June 25, 2019
Move over counterfeit DVDs, illegal video streaming has become a singular threat to Hollywood studios and content creators.
A new U.S. Chamber of Commerce report from its Global Innovation Policy Center and NERA Economic Consulting contends online global piracy of movies and TV shows negatively impacts the domestic economy by at least $29.2 billion in lost revenue each year.
Of that fiscal theft, more than 80% is attributable to streaming video through illegal set-top devices and apps, supplanting file-sharing networks and download-based technologies.
At the end of 2018, there were more video streaming subscribers globally than paid-TV subs, accessing more than 500 licensed online video portals. The Chamber says the explosion in creative and tech required to supply over-the-top video distribution employs upwards of 2.6 million people in the U.S. and provide $229 billion in annual benefits to the U.S. economy.
Specifically, the report found that there are 26.6 billion illegal online viewings of U.S.-produced movies and 126.7 billion illegal streaming of U.S.-produced TV episodes each year — the majority from outside the U.S.
The Chamber says digital video piracy results in 230,000 to 560,000 lost jobs and from $47.5 billion to $115.3 billion in reduced gross domestic product (GDP) each year. While piracy remains a problem in the U.S., the report suggests that most of the aforementioned losses are due to digital video piracy of U.S. content by non-U.S. residents.
Indeed, when Hong Kong-based file-sharing website Megaupload was shut down by authorities in 2013, separate research found that the action resulted in an increase in digital revenue from 6.5% and 8.5% for three major U.S. studios.
And the shuttering of 53 piracy sites in the U.K. in 2015 led to a 6% increase in visits to legal streaming sites and a 10% increase in videos viewed on ad-supported platforms.
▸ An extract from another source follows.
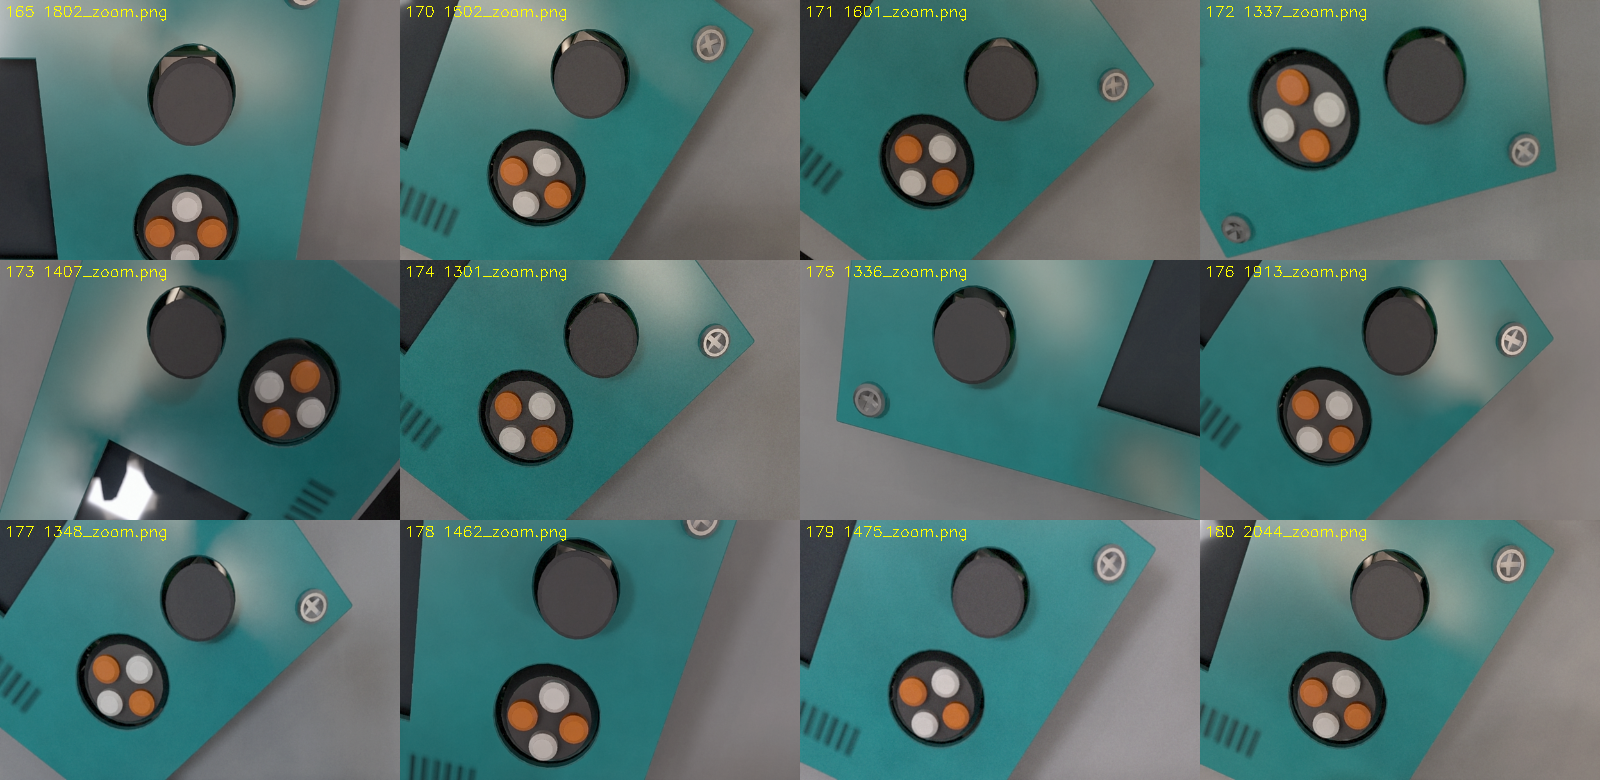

“While there is no single solution, global collaboration among industries and governments to educate consumers of the dangers of piracy, coupled with the expansion of legal options in cases of infringement, is necessary to curb these negative effects,” David Hirschmann, CEO of GIPC, wrote in the report. “All parties must continue to work creatively and constructively to enable dreamers, innovators, and creators around the world to continue to tell their unique stories and advance our culture and economy.”